The 2017 Nobel prize in physics has been awarded to Kip Thorne, Rainer Weiss, and Barry Barish, “for decisive contributions to the LIGO detector and the observation of gravitational waves”. The LIGO discovery has ushered in a new era of gravitational wave astronomy.
The events generating the gravitation waves are consistent with the inspiral of two black holes, that began to coalesce, and upon merging resulted in the LIGO detected gravitational wave signals. Thus far all LIGO observations (several events) have suggested that the masses of these colliding black holes are around 30 times the mass of the Sun. This can be contrasted with the mass of Sgr A* (the black hole in the center of our galaxy), which is nearly 4 million times the mass of the Sun. Black holes are believed to live at the center of most spiral galaxies, like our Milky Way, but the origin of such lighter black holes – like those detected by LIGO – could present a challenge for astrophysicists and cosmologists to explain.
Another outstanding puzzle is the primordial origin and nature of dark matter. In particular, whether it is made up of fundamental particles, or perhaps it is of a completely different and unexpected nature. The observational evidence for dark matter is indirectly inferred. It is not only required in order to account for the orbits of distant stars within our galaxy but also as a dominant ingredient of the primordial fluid in the early universe. That is, without a majority of dark matter in the early universe, galaxies and galaxy clusters would not evolve to form the way we see them through our telescopes today. So, what is the cosmological dark matter?
The recent LIGO observations are not only interesting because they give us observational evidence for the existence of gravitational waves, but also because they suggest another intriguing possibility – that black holes could be all or part of the cosmological dark matter. Black holes were once dismissed as being the only component of dark matter, because of a number of observational constraints when a wide range of black hole masses are considered.
For example, strong constraints on some black hole masses result from the way they would distort the blackbody spectrum of the cosmic microwave background (the remnant light of the big bang). However, the special mass of 30 solar masses (as detected by LIGO) lies within a special range where observation constraints are lacking. Could these black holes be the dark matter, and if so, why is this mass favored over all others?
Finally, another puzzle of the early universe is – How did the universe evolve prior to the creation of the lightest elements (so-called Big Bang Nucleosynthesis)? When did the universe thermalize into the hot soup needed to form these light elements? It is believed that during the earliest fractions of a second the universe underwent a period of incredibly rapid acceleration – a period known as cosmic inflation. Although there is strong observational evidence for inflation, what followed inflation and how it led to the universe today is not established.

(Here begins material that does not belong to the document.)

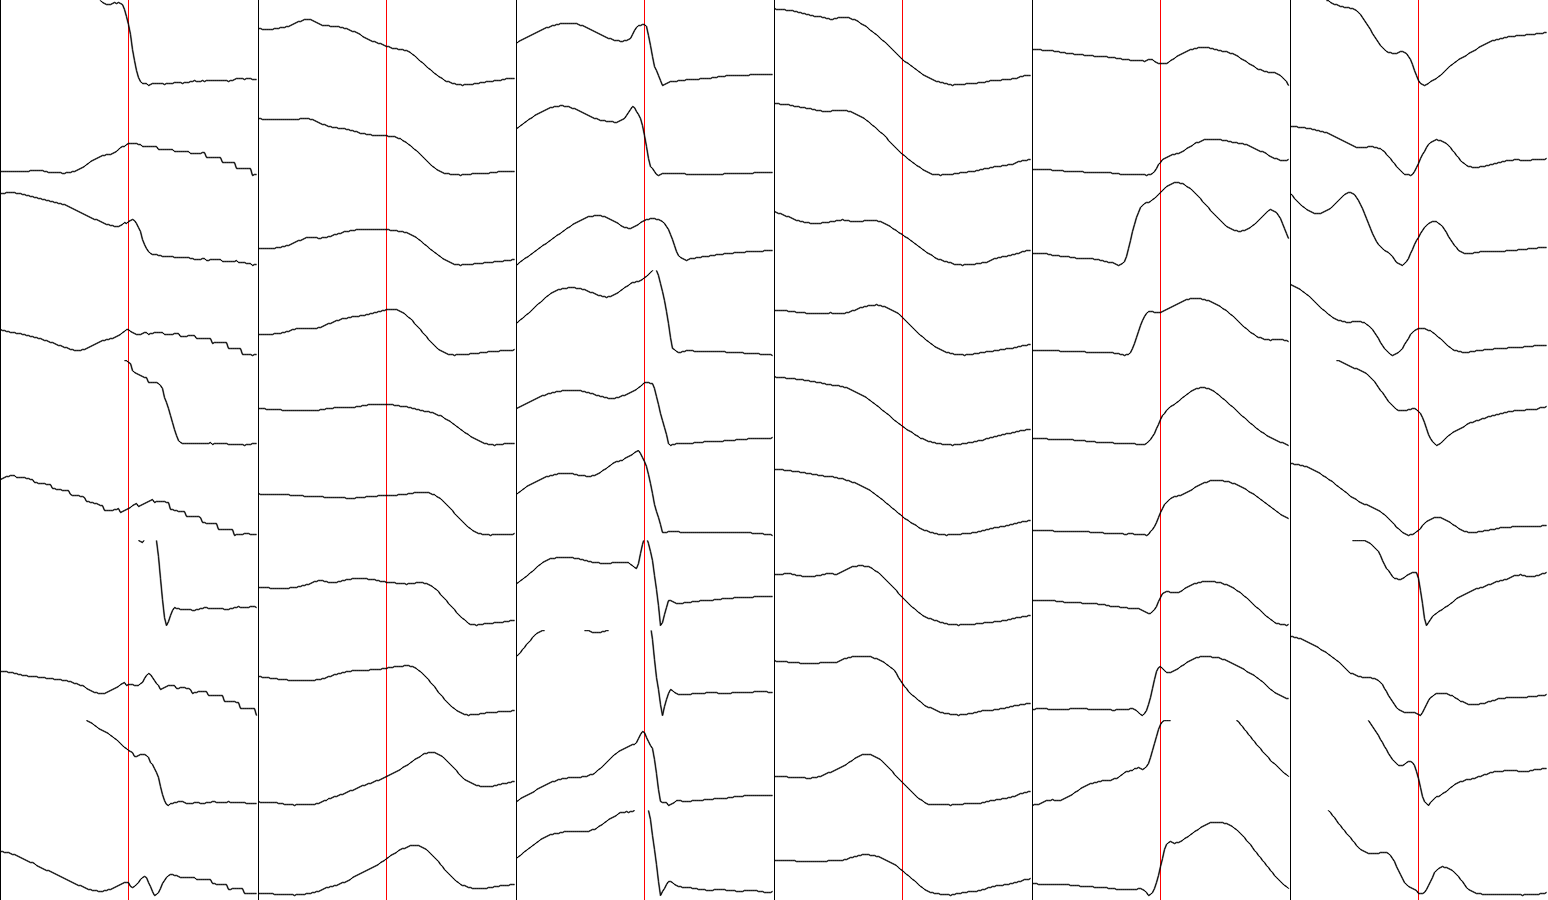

Fundamental theory (notably string theory) suggests that during this transition from the end of inflation to the hot, thermalized universe, the universe may have been predominantly filled with a fluid similar to the recently discovered Higgs boson. If this picture is accurate, the oscillations of these fields would have led to conditions in the early universe where it was much more favorable for black holes to form. However, later these fields decay producing large amounts of radiation in the form of Standard Model particles, and then the lightest atoms proceed to form. The production of this radiation dilutes the early formed, so-called ‘primordial’ black holes. However, the key finding of this recent research is that the last black holes to form will suffer the least amount of dilution.
What is interesting is that when one asks what the masses of these surviving black holes are, one finds that their mass is around the 30 solar masses – exactly the mass required for the dark matter interpretation of the LIGO result. This suggests the idea that these black holes could be all or part of the dark matter, and that the LIGO detection might not only be the first detection of gravitational waves, but also the first detection of dark matter. Whether these black holes could be the main or only component of dark matter, remains an open question. But these initial results suggest the intriguing possibility that with this particular mass of black holes, dark matter is closer to being understood.
This study, A preferred mass range for primordial black hole formation and black holes as dark matter revisited, was recently published in the Journal of High Energy Physics.